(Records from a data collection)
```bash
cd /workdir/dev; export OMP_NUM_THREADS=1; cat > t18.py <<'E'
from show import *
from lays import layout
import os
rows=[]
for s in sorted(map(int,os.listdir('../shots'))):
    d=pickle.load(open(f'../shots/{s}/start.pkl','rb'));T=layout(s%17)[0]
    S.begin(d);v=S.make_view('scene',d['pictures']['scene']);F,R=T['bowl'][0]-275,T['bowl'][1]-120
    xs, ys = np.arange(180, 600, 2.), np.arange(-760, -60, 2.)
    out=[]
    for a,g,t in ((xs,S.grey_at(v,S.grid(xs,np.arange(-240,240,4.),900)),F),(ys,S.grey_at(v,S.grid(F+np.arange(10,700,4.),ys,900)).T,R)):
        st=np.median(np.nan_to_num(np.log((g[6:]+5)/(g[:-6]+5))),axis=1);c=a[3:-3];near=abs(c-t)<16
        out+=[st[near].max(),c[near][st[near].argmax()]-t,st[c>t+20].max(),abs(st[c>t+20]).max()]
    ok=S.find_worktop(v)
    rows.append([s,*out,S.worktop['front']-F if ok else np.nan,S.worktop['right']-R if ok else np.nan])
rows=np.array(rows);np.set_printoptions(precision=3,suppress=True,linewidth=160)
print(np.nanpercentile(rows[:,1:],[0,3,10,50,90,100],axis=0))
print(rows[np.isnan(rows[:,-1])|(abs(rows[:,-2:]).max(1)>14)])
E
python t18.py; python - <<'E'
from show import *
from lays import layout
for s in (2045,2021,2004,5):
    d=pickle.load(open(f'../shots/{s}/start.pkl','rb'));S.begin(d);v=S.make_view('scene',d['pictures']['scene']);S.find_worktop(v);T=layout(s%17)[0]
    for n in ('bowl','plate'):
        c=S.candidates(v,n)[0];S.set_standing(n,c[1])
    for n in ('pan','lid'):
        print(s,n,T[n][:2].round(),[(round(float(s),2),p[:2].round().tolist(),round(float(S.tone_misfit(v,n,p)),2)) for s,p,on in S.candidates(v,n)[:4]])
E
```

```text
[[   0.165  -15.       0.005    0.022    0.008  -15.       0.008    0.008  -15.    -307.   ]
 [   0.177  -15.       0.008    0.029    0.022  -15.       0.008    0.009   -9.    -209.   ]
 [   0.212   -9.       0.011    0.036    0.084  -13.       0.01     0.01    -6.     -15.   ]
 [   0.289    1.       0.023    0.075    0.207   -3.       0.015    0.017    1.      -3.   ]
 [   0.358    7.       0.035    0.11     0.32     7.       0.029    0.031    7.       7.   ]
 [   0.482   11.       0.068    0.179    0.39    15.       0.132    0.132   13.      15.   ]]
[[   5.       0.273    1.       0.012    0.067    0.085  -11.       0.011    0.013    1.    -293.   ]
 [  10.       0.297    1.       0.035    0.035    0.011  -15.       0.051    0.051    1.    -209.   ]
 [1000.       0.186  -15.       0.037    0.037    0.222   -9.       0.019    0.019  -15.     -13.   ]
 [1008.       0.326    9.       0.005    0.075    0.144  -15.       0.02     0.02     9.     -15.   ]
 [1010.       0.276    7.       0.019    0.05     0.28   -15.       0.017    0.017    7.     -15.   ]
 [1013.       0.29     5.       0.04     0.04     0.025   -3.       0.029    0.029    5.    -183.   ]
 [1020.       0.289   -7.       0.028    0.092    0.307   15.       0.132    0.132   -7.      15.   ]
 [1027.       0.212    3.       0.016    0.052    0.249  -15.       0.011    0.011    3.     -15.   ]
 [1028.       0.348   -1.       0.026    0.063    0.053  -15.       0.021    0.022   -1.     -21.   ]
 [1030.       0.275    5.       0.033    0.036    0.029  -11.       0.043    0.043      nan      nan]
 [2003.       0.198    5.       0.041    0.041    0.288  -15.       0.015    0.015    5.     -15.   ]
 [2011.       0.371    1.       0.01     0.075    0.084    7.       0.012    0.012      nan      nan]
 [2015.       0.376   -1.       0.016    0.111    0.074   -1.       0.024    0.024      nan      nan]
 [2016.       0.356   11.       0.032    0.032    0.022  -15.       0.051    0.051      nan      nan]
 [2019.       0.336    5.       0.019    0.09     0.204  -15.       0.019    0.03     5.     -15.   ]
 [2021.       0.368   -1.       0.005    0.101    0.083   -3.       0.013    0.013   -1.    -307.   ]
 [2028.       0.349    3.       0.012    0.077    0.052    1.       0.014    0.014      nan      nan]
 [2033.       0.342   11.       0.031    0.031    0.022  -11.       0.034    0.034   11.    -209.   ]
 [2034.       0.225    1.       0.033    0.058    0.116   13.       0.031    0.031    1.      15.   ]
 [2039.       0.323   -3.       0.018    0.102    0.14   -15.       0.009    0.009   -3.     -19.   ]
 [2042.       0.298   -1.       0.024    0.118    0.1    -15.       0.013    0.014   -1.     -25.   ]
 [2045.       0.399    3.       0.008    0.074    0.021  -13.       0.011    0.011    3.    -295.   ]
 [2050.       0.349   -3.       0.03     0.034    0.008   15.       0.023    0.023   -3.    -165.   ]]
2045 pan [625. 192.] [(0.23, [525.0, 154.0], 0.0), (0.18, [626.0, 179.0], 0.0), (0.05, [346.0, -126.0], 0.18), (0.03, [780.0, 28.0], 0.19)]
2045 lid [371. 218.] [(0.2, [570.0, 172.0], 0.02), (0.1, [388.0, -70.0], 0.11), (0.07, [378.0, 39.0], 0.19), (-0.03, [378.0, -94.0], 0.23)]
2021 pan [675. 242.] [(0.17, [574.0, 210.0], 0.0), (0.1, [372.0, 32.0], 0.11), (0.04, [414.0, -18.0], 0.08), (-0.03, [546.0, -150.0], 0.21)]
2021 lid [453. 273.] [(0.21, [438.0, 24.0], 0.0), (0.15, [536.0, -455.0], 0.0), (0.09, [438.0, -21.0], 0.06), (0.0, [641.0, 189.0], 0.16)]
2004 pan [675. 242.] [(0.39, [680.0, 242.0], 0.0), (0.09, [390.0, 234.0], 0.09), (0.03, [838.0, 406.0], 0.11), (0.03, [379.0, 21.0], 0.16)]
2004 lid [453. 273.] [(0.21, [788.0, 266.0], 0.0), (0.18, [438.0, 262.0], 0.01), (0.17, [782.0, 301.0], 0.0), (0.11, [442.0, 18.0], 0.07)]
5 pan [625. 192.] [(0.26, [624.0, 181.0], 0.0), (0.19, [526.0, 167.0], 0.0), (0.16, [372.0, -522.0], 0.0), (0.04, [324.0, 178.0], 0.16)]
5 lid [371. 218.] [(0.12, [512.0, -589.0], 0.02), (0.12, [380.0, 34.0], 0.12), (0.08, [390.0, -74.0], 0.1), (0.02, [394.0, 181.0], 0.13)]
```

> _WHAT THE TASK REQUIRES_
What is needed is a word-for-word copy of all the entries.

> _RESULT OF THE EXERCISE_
```bash
cd /workdir/dev; export OMP_NUM_THREADS=1; cat > t18.py <<'E'
from show import *
from lays import layout
import os
rows=[]
for s in sorted(map(int,os.listdir('../shots'))):
    d=pickle.load(open(f'../shots/{s}/start.pkl','rb'));T=layout(s%17)[0]
    S.begin(d);v=S.make_view('scene',d['pictures']['scene']);F,R=T['bowl'][0]-275,T['bowl'][1]-120
    xs, ys = np.arange(180, 600, 2.), np.arange(-760, -60, 2.)
    out=[]
    for a,g,t in ((xs,S.grey_at(v,S.grid(xs,np.arange(-240,240,4.),900)),F),(ys,S.grey_at(v,S.grid(F+np.arange(10,700,4.),ys,900)).T,R)):
        st=np.median(np.nan_to_num(np.log((g[6:]+5)/(g[:-6]+5))),axis=1);c=a[3:-3];near=abs(c-t)<16
        out+=[st[near].max(),c[near][st[near].argmax()]-t,st[c>t+20].max(),abs(st[c>t+20]).max()]
    ok=S.find_worktop(v)
    rows.append([s,*out,S.worktop['front']-F if ok else np.nan,S.worktop['right']-R if ok else np.nan])
rows=np.array(rows);np.set_printoptions(precision=3,suppress=True,linewidth=160)
print(np.nanpercentile(rows[:,1:],[0,3,10,50,90,100],axis=0))
print(rows[np.isnan(rows[:,-1])|(abs(rows[:,-2:]).max(1)>14)])
E
python t18.py; python - <<'E'
from show import *
from lays import layout
for s in (2045,2021,2004,5):
    d=pickle.load(open(f'../shots/{s}/start.pkl','rb'));S.begin(d);v=S.make_view('scene',d['pictures']['scene']);S.find_worktop(v);T=layout(s%17)[0]
    for n in ('bowl','plate'):
        c=S.candidates(v,n)[0];S.set_standing(n,c[1])
    for n in ('pan','lid'):
        print(s,n,T[n][:2].round(),[(round(float(s),2),p[:2].round().tolist(),round(float(S.tone_misfit(v,n,p)),2)) for s,p,on in S.candidates(v,n)[:4]])
E
```

```text
[[   0.165  -15.       0.005    0.022    0.008  -15.       0.008    0.008  -15.    -307.   ]
 [   0.177  -15.       0.008    0.029    0.022  -15.       0.008    0.009   -9.    -209.   ]
 [   0.212   -9.       0.011    0.036    0.084  -13.       0.01     0.01    -6.     -15.   ]
 [   0.289    1.       0.023    0.075    0.207   -3.       0.015    0.017    1.      -3.   ]
 [   0.358    7.       0.035    0.11     0.32     7.       0.029    0.031    7.       7.   ]
 [   0.482   11.       0.068    0.179    0.39    15.       0.132    0.132   13.      15.   ]]
[[   5.       0.273    1.       0.012    0.067    0.085  -11.       0.011    0.013    1.    -293.   ]
 [  10.       0.297    1.       0.035    0.035    0.011  -15.       0.051    0.051    1.    -209.   ]
 [1000.       0.186  -15.       0.037    0.037    0.222   -9.       0.019    0.019  -15.     -13.   ]
 [1008.       0.326    9.       0.005    0.075    0.144  -15.       0.02     0.02     9.     -15.   ]
 [1010.       0.276    7.       0.019    0.05     0.28   -15.       0.017    0.017    7.     -15.   ]
 [1013.       0.29     5.       0.04     0.04     0.025   -3.       0.029    0.029    5.    -183.   ]
 [1020.       0.289   -7.       0.028    0.092    0.307   15.       0.132    0.132   -7.      15.   ]
 [1027.       0.212    3.       0.016    0.052    0.249  -15.       0.011    0.011    3.     -15.   ]
 [1028.       0.348   -1.       0.026    0.063    0.053  -15.       0.021    0.022   -1.     -21.   ]
 [1030.       0.275    5.       0.033    0.036    0.029  -11.       0.043    0.043      nan      nan]
 [2003.       0.198    5.       0.041    0.041    0.288  -15.       0.015    0.015    5.     -15.   ]
 [2011.       0.371    1.       0.01     0.075    0.084    7.       0.012    0.012      nan      nan]
 [2015.       0.376   -1.       0.016    0.111    0.074   -1.       0.024    0.024      nan      nan]
 [2016.       0.356   11.       0.032    0.032    0.022  -15.       0.051    0.051      nan      nan]
 [2019.       0.336    5.       0.019    0.09     0.204  -15.       0.019    0.03     5.     -15.   ]
 [2021.       0.368   -1.       0.005    0.101    0.083   -3.       0.013    0.013   -1.    -307.   ]
 [2028.       0.349    3.       0.012    0.077    0.052    1.       0.014    0.014      nan      nan]
 [2033.       0.342   11.       0.031    0.031    0.022  -11.       0.034    0.034   11.    -209.   ]
 [2034.       0.225    1.       0.033    0.058    0.116   13.       0.031    0.031    1.      15.   ]
 [2039.       0.323   -3.       0.018    0.102    0.14   -15.       0.009    0.009   -3.     -19.   ]
 [2042.       0.298   -1.       0.024    0.118    0.1    -15.       0.013    0.014   -1.     -25.   ]
 [2045.       0.399    3.       0.008    0.074    0.021  -13.       0.011    0.011    3.    -295.   ]
 [2050.       0.349   -3.       0.03     0.034    0.008   15.       0.023    0.023   -3.    -165.   ]]
2045 pan [625. 192.] [(0.23, [525.0, 154.0], 0.0), (0.18, [626.0, 179.0], 0.0), (0.05, [346.0, -126.0], 0.18), (0.03, [780.0, 28.0], 0.19)]
2045 lid [371. 218.] [(0.2, [570.0, 172.0], 0.02), (0.1, [388.0, -70.0], 0.11), (0.07, [378.0, 39.0], 0.19), (-0.03, [378.0, -94.0], 0.23)]
2021 pan [675. 242.] [(0.17, [574.0, 210.0], 0.0), (0.1, [372.0, 32.0], 0.11), (0.04, [414.0, -18.0], 0.08), (-0.03, [546.0, -150.0], 0.21)]
2021 lid [453. 273.] [(0.21, [438.0, 24.0], 0.0), (0.15, [536.0, -455.0], 0.0), (0.09, [438.0, -21.0], 0.06), (0.0, [641.0, 189.0], 0.16)]
2004 pan [675. 242.] [(0.39, [680.0, 242.0], 0.0), (0.09, [390.0, 234.0], 0.09), (0.03, [838.0, 406.0], 0.11), (0.03, [379.0, 21.0], 0.16)]
2004 lid [453. 273.] [(0.21, [788.0, 266.0], 0.0), (0.18, [438.0, 262.0], 0.01), (0.17, [782.0, 301.0], 0.0), (0.11, [442.0, 18.0], 0.07)]
5 pan [625. 192.] [(0.26, [624.0, 181.0], 0.0), (0.19, [526.0, 167.0], 0.0), (0.16, [372.0, -522.0], 0.0), (0.04, [324.0, 178.0], 0.16)]
5 lid [371. 218.] [(0.12, [512.0, -589.0], 0.02), (0.12, [380.0, 34.0], 0.12), (0.08, [390.0, -74.0], 0.1), (0.02, [394.0, 181.0], 0.13)]
```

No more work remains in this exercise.